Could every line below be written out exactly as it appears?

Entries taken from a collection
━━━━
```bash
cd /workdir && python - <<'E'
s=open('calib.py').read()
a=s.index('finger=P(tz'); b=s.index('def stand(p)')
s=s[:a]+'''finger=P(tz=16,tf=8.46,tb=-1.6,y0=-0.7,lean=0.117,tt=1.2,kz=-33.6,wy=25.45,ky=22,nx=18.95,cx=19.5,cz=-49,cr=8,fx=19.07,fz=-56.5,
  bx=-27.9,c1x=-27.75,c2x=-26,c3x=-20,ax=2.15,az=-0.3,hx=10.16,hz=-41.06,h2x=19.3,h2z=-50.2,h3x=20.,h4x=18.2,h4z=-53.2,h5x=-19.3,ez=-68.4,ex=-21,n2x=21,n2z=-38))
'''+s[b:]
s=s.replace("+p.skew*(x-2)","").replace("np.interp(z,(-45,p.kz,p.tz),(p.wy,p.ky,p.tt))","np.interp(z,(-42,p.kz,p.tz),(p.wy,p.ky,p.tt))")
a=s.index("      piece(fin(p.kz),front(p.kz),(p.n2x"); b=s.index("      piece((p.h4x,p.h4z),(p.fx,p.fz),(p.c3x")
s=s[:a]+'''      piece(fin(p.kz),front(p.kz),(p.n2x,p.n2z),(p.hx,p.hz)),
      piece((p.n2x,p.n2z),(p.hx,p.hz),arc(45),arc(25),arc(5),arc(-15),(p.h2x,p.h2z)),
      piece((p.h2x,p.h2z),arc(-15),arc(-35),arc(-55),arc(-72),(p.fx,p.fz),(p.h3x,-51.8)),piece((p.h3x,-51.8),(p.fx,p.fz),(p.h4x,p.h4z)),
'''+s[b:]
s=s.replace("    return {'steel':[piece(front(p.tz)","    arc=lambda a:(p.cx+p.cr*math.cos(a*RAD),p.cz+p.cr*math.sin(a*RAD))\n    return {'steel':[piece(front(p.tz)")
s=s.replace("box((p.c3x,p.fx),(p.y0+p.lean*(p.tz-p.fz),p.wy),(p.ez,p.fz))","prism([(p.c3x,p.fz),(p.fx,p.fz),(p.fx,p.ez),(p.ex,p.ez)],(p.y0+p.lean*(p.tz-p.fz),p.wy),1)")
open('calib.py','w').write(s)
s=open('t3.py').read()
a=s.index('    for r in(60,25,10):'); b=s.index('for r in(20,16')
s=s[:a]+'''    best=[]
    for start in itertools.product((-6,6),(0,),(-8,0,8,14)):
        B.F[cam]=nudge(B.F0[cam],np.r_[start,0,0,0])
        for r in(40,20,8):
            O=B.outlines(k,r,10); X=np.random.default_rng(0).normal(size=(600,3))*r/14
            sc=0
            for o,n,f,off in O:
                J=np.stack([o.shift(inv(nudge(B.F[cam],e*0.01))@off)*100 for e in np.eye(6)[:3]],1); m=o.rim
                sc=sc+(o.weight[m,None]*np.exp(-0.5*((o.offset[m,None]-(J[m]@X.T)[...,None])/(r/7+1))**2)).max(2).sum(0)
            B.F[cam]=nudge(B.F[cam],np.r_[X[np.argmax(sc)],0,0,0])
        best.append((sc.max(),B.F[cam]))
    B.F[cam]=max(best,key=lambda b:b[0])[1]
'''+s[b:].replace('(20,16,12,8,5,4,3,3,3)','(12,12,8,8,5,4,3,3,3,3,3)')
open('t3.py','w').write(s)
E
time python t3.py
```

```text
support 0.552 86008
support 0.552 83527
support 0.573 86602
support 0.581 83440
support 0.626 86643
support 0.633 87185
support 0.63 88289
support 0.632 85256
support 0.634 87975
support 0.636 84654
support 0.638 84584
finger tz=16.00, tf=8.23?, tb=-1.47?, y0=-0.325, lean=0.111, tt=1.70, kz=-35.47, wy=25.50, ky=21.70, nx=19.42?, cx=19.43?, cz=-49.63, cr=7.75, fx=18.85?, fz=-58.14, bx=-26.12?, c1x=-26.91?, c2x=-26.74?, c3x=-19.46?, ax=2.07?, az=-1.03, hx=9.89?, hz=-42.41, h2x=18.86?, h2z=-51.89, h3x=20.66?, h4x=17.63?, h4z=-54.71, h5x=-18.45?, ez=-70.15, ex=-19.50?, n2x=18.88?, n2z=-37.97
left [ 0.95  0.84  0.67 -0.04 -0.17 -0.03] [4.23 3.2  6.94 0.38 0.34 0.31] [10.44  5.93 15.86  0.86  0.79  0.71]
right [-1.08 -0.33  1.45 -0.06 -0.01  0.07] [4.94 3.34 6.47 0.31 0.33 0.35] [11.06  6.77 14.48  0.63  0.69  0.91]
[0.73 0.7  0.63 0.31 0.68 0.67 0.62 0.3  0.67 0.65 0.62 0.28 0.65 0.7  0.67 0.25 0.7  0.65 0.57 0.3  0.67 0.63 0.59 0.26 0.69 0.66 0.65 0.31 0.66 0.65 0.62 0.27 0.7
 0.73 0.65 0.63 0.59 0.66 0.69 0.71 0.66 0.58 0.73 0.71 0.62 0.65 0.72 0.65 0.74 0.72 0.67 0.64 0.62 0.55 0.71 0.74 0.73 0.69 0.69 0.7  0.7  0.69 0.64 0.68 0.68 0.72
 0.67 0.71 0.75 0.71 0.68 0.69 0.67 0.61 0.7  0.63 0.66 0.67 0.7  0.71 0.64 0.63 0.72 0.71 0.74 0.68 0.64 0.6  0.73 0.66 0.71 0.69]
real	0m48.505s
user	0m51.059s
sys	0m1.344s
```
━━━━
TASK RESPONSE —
```bash
cd /workdir && python - <<'E'
s=open('calib.py').read()
a=s.index('finger=P(tz'); b=s.index('def stand(p)')
s=s[:a]+'''finger=P(tz=16,tf=8.46,tb=-1.6,y0=-0.7,lean=0.117,tt=1.2,kz=-33.6,wy=25.45,ky=22,nx=18.95,cx=19.5,cz=-49,cr=8,fx=19.07,fz=-56.5,
  bx=-27.9,c1x=-27.75,c2x=-26,c3x=-20,ax=2.15,az=-0.3,hx=10.16,hz=-41.06,h2x=19.3,h2z=-50.2,h3x=20.,h4x=18.2,h4z=-53.2,h5x=-19.3,ez=-68.4,ex=-21,n2x=21,n2z=-38))
'''+s[b:]
s=s.replace("+p.skew*(x-2)","").replace("np.interp(z,(-45,p.kz,p.tz),(p.wy,p.ky,p.tt))","np.interp(z,(-42,p.kz,p.tz),(p.wy,p.ky,p.tt))")
a=s.index("      piece(fin(p.kz),front(p.kz),(p.n2x"); b=s.index("      piece((p.h4x,p.h4z),(p.fx,p.fz),(p.c3x")
s=s[:a]+'''      piece(fin(p.kz),front(p.kz),(p.n2x,p.n2z),(p.hx,p.hz)),
      piece((p.n2x,p.n2z),(p.hx,p.hz),arc(45),arc(25),arc(5),arc(-15),(p.h2x,p.h2z)),
      piece((p.h2x,p.h2z),arc(-15),arc(-35),arc(-55),arc(-72),(p.fx,p.fz),(p.h3x,-51.8)),piece((p.h3x,-51.8),(p.fx,p.fz),(p.h4x,p.h4z)),
'''+s[b:]
s=s.replace("    return {'steel':[piece(front(p.tz)","    arc=lambda a:(p.cx+p.cr*math.cos(a*RAD),p.cz+p.cr*math.sin(a*RAD))\n    return {'steel':[piece(front(p.tz)")
s=s.replace("box((p.c3x,p.fx),(p.y0+p.lean*(p.tz-p.fz),p.wy),(p.ez,p.fz))","prism([(p.c3x,p.fz),(p.fx,p.fz),(p.fx,p.ez),(p.ex,p.ez)],(p.y0+p.lean*(p.tz-p.fz),p.wy),1)")
open('calib.py','w').write(s)
s=open('t3.py').read()
a=s.index('    for r in(60,25,10):'); b=s.index('for r in(20,16')
s=s[:a]+'''    best=[]
    for start in itertools.product((-6,6),(0,),(-8,0,8,14)):
        B.F[cam]=nudge(B.F0[cam],np.r_[start,0,0,0])
        for r in(40,20,8):
            O=B.outlines(k,r,10); X=np.random.default_rng(0).normal(size=(600,3))*r/14
            sc=0
            for o,n,f,off in O:
                J=np.stack([o.shift(inv(nudge(B.F[cam],e*0.01))@off)*100 for e in np.eye(6)[:3]],1); m=o.rim
                sc=sc+(o.weight[m,None]*np.exp(-0.5*((o.offset[m,None]-(J[m]@X.T)[...,None])/(r/7+1))**2)).max(2).sum(0)
            B.F[cam]=nudge(B.F[cam],np.r_[X[np.argmax(sc)],0,0,0])
        best.append((sc.max(),B.F[cam]))
    B.F[cam]=max(best,key=lambda b:b[0])[1]
'''+s[b:].replace('(20,16,12,8,5,4,3,3,3)','(12,12,8,8,5,4,3,3,3,3,3)')
open('t3.py','w').write(s)
E
time python t3.py
```

```text
support 0.552 86008
support 0.552 83527
support 0.573 86602
support 0.581 83440
support 0.626 86643
support 0.633 87185
support 0.63 88289
support 0.632 85256
support 0.634 87975
support 0.636 84654
support 0.638 84584
finger tz=16.00, tf=8.23?, tb=-1.47?, y0=-0.325, lean=0.111, tt=1.70, kz=-35.47, wy=25.50, ky=21.70, nx=19.42?, cx=19.43?, cz=-49.63, cr=7.75, fx=18.85?, fz=-58.14, bx=-26.12?, c1x=-26.91?, c2x=-26.74?, c3x=-19.46?, ax=2.07?, az=-1.03, hx=9.89?, hz=-42.41, h2x=18.86?, h2z=-51.89, h3x=20.66?, h4x=17.63?, h4z=-54.71, h5x=-18.45?, ez=-70.15, ex=-19.50?, n2x=18.88?, n2z=-37.97
left [ 0.95  0.84  0.67 -0.04 -0.17 -0.03] [4.23 3.2  6.94 0.38 0.34 0.31] [10.44  5.93 15.86  0.86  0.79  0.71]
right [-1.08 -0.33  1.45 -0.06 -0.01  0.07] [4.94 3.34 6.47 0.31 0.33 0.35] [11.06  6.77 14.48  0.63  0.69  0.91]
[0.73 0.7  0.63 0.31 0.68 0.67 0.62 0.3  0.67 0.65 0.62 0.28 0.65 0.7  0.67 0.25 0.7  0.65 0.57 0.3  0.67 0.63 0.59 0.26 0.69 0.66 0.65 0.31 0.66 0.65 0.62 0.27 0.7
 0.73 0.65 0.63 0.59 0.66 0.69 0.71 0.66 0.58 0.73 0.71 0.62 0.65 0.72 0.65 0.74 0.72 0.67 0.64 0.62 0.55 0.71 0.74 0.73 0.69 0.69 0.7  0.7  0.69 0.64 0.68 0.68 0.72
 0.67 0.71 0.75 0.71 0.68 0.69 0.67 0.61 0.7  0.63 0.66 0.67 0.7  0.71 0.64 0.63 0.72 0.71 0.74 0.68 0.64 0.6  0.73 0.66 0.71 0.69]
real	0m48.505s
user	0m51.059s
sys	0m1.344s
```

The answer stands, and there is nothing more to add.